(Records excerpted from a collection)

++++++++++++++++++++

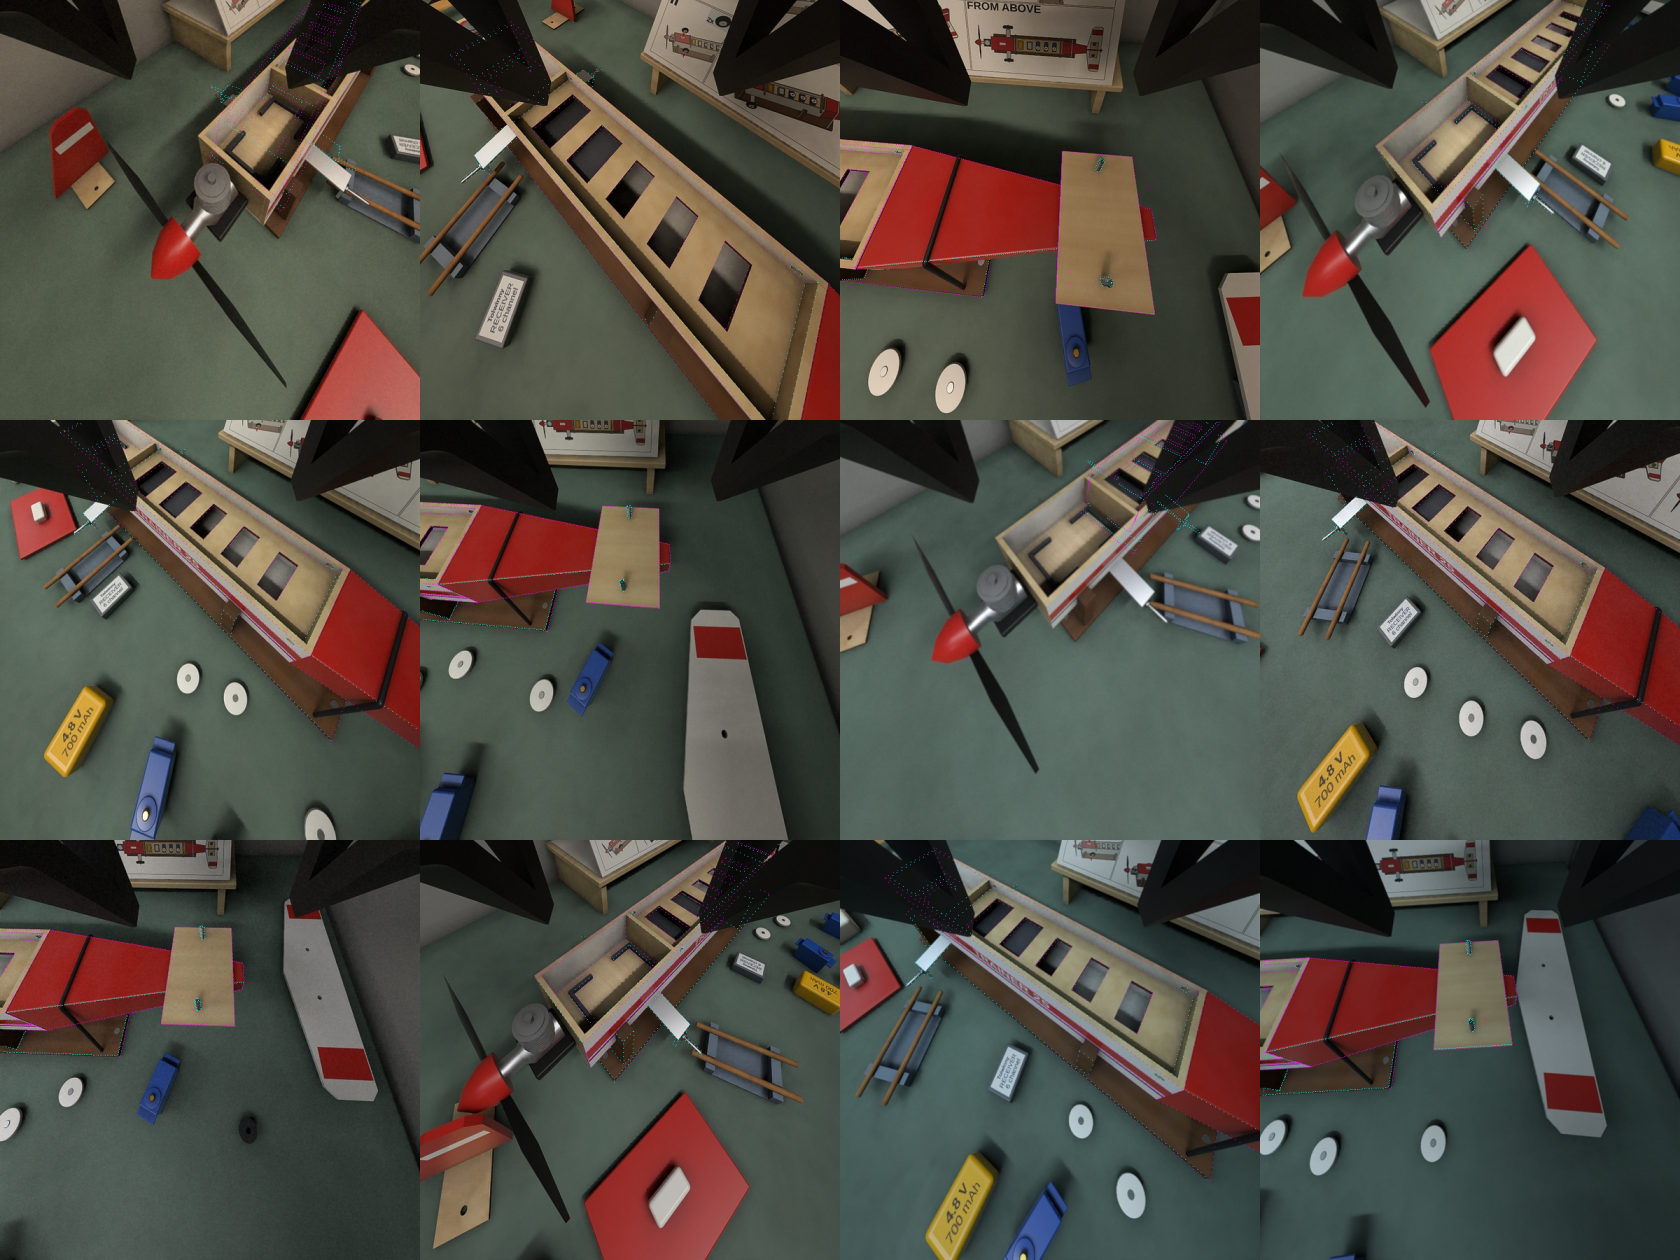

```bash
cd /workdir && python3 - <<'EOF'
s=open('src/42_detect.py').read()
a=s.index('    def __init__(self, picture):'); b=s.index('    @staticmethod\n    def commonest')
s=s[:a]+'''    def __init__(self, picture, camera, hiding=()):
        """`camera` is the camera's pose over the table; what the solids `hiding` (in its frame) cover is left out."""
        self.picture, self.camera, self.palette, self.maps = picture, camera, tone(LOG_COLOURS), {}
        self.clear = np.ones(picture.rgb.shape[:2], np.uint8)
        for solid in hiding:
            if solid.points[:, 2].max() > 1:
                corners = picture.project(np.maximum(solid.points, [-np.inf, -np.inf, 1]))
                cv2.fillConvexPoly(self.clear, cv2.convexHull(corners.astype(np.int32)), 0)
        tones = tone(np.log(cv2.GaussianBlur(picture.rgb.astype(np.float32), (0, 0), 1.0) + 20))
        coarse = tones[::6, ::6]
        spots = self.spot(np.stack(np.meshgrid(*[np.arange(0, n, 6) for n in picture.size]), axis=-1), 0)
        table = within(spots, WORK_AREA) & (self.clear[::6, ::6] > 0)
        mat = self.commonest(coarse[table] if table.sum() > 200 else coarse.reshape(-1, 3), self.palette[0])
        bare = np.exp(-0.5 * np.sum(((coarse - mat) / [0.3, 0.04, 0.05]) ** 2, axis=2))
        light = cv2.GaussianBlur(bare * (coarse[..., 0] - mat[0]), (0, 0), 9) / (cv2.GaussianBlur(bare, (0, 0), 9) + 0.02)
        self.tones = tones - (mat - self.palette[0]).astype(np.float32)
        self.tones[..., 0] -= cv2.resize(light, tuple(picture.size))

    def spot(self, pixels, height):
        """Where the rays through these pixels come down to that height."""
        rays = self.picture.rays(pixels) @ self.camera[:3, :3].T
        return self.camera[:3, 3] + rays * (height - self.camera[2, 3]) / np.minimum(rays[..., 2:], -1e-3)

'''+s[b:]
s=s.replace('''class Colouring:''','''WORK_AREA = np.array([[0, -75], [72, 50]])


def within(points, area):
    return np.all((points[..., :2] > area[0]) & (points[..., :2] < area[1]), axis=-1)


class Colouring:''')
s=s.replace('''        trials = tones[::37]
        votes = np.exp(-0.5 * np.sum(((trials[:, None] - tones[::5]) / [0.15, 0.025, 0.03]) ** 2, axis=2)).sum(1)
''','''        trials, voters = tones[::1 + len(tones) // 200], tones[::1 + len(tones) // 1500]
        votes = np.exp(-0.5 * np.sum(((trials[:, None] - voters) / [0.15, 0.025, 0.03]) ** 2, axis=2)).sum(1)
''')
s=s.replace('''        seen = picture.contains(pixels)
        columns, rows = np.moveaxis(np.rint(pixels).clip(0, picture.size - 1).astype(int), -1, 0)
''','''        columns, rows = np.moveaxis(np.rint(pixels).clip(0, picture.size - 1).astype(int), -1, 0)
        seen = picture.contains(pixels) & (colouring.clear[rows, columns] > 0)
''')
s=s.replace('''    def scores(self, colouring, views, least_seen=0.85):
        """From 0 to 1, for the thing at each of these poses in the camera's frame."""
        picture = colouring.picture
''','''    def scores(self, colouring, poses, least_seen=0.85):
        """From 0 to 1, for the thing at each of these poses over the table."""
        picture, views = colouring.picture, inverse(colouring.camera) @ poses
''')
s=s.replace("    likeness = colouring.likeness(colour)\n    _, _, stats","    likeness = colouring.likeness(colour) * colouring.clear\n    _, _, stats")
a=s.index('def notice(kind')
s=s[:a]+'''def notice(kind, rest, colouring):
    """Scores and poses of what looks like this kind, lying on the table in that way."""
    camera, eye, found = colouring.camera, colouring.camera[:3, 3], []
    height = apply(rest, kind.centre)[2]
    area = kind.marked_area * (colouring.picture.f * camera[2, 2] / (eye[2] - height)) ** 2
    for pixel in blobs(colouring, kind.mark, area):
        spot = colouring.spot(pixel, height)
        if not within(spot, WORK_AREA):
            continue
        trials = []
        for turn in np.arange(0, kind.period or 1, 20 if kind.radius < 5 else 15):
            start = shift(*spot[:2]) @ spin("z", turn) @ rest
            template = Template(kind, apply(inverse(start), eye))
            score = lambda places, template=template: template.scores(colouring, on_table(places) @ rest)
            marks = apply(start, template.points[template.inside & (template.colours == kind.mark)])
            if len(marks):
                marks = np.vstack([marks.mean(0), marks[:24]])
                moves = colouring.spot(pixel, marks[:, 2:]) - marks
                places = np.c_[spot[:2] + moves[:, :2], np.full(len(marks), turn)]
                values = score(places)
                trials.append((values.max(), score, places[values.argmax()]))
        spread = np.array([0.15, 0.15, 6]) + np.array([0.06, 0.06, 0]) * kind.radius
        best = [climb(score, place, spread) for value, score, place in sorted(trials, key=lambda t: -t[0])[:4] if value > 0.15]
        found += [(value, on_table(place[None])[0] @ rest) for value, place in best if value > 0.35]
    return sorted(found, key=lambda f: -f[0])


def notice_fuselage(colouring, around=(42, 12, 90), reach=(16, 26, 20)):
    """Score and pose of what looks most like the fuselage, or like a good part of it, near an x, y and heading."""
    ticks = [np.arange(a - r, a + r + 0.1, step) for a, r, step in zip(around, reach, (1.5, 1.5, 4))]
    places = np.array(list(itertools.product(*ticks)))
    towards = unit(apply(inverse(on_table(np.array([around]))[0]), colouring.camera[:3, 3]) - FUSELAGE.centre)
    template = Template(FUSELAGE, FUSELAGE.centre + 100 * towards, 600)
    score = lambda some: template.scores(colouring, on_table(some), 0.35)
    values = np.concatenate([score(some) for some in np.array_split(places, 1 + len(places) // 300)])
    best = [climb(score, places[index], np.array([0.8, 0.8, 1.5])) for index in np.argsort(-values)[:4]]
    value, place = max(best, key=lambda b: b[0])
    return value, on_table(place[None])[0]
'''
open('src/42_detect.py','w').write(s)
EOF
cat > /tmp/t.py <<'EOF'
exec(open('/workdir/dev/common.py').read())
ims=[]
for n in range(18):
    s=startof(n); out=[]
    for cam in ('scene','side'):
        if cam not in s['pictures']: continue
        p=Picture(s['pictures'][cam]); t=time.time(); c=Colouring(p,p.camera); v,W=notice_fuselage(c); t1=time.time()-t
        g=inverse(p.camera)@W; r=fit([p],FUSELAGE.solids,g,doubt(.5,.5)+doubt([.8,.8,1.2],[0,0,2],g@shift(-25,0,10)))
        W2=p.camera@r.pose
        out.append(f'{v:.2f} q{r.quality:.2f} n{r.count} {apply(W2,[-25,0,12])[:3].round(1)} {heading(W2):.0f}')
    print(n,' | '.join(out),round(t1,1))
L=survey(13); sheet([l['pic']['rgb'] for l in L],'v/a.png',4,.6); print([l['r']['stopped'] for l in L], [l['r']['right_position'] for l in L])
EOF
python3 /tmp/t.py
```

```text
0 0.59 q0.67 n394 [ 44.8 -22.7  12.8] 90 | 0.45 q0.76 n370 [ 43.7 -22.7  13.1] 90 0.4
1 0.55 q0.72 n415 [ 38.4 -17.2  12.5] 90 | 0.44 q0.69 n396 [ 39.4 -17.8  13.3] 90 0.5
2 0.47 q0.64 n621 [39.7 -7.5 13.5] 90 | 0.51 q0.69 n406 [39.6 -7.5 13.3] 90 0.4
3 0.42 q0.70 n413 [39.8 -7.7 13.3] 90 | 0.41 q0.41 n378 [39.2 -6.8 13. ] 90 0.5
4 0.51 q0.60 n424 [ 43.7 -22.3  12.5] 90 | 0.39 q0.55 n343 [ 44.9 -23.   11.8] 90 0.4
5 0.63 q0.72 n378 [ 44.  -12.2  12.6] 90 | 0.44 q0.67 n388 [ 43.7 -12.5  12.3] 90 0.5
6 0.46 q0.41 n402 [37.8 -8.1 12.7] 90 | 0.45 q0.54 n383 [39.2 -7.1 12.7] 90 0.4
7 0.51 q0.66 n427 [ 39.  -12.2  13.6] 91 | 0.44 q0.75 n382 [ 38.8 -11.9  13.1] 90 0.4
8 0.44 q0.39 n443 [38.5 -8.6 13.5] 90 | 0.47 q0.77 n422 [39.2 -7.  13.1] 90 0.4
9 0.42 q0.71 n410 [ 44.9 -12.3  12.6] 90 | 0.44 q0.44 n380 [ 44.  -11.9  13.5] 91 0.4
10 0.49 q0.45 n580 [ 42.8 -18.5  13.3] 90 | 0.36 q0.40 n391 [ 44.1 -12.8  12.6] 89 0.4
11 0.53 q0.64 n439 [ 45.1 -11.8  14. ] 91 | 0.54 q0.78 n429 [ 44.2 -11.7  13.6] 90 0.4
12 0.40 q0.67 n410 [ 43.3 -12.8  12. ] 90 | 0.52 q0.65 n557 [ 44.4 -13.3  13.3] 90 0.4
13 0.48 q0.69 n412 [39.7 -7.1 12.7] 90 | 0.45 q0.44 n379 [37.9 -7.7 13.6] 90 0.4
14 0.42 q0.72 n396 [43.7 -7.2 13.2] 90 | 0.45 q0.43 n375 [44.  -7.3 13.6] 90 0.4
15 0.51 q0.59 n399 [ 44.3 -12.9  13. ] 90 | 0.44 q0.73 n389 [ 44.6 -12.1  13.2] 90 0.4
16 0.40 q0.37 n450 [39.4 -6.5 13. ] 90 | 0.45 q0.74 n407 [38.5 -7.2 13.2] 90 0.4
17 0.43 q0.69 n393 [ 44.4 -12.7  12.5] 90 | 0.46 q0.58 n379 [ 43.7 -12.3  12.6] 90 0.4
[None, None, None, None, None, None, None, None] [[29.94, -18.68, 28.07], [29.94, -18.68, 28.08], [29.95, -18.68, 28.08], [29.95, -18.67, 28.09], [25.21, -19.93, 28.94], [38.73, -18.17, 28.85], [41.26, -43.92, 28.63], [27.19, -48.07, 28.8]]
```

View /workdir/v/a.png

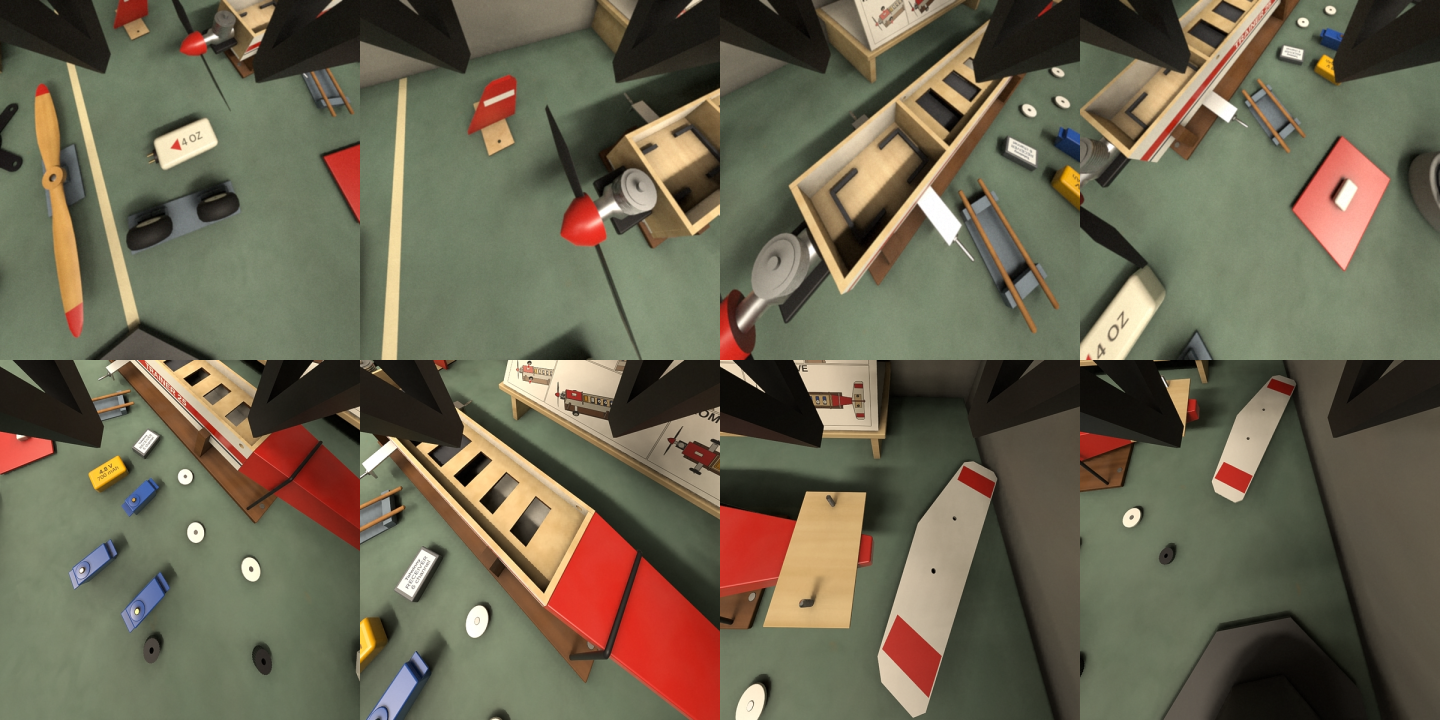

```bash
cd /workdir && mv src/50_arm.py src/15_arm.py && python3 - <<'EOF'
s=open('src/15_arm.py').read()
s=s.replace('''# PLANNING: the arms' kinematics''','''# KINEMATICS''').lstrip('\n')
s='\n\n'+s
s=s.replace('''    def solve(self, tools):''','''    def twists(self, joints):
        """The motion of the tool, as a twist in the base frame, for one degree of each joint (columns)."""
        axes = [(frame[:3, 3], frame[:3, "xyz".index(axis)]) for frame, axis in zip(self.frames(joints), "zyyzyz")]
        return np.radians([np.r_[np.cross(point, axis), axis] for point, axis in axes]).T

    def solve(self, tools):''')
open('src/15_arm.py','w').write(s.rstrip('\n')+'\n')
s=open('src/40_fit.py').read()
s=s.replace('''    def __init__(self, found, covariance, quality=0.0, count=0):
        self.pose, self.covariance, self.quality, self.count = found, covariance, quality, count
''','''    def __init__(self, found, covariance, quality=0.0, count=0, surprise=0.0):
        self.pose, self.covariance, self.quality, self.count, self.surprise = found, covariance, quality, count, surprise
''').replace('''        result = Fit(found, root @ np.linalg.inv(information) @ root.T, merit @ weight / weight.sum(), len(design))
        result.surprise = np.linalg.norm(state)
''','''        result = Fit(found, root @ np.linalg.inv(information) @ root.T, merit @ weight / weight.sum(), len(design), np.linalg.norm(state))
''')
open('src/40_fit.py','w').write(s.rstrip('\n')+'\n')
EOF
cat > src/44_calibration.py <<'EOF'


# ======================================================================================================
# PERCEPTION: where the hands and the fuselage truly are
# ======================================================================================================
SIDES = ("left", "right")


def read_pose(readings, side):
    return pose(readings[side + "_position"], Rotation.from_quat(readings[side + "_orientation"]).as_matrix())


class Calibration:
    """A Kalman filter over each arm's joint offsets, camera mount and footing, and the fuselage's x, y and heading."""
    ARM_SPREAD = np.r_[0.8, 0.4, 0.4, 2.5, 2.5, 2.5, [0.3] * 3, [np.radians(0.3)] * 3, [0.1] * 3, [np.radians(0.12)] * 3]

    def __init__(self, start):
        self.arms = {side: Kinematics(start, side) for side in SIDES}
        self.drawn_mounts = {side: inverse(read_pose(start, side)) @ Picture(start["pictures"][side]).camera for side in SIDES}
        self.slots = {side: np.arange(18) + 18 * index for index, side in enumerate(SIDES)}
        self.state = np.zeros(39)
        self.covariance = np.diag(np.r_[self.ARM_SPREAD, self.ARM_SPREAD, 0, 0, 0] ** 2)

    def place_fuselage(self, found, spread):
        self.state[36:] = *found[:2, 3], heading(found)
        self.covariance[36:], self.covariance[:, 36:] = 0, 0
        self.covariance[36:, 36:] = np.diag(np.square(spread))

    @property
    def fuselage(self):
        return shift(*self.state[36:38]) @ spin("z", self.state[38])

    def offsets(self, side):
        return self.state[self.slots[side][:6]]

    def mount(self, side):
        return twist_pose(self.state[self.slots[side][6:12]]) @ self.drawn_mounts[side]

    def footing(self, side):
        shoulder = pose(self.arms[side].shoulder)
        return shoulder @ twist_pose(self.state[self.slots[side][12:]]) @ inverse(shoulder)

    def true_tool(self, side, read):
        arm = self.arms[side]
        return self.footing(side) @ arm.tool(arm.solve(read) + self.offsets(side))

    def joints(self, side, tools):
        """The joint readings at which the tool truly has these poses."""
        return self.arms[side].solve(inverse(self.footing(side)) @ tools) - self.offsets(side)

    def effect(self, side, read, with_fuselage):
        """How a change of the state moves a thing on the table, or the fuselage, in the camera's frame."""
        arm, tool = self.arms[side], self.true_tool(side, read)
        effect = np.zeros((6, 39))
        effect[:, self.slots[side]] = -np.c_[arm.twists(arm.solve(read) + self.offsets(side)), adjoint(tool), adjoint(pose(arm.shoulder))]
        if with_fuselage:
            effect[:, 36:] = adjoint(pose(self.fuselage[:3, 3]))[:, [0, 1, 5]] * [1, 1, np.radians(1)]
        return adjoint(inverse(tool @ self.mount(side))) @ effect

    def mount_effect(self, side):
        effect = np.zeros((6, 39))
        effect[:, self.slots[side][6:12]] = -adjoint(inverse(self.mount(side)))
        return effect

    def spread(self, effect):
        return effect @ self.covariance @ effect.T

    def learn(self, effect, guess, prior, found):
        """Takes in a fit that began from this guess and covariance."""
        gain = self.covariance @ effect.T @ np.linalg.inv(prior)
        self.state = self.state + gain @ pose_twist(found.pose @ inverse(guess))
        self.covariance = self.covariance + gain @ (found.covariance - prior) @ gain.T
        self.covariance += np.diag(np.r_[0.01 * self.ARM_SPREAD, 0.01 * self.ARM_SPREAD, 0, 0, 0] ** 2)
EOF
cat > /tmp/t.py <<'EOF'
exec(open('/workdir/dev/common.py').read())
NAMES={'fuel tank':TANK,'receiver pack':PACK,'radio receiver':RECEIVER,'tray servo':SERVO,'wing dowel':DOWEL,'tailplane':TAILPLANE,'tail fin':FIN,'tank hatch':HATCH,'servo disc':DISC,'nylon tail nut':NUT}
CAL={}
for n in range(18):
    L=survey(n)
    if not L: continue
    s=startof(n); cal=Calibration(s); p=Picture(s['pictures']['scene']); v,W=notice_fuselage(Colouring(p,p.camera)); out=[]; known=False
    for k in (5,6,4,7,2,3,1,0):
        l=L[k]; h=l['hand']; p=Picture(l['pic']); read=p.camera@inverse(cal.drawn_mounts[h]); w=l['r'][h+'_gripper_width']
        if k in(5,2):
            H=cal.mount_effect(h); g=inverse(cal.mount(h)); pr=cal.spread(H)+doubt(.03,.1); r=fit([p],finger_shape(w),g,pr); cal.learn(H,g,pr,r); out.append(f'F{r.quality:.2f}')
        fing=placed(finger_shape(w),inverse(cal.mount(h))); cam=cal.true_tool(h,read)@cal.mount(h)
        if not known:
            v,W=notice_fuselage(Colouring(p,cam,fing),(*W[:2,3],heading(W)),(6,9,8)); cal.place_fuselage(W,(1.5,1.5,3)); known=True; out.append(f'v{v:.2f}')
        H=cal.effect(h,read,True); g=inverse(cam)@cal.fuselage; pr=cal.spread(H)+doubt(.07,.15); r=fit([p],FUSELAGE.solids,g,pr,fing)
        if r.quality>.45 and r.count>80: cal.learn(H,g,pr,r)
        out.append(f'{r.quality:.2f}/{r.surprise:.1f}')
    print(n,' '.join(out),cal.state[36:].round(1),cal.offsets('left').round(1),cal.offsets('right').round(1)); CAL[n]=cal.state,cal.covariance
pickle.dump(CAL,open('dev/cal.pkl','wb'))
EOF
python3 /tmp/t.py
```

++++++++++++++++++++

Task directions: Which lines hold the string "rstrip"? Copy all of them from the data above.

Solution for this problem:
open('src/15_arm.py','w').write(s.rstrip('\n')+'\n')
open('src/40_fit.py','w').write(s.rstrip('\n')+'\n')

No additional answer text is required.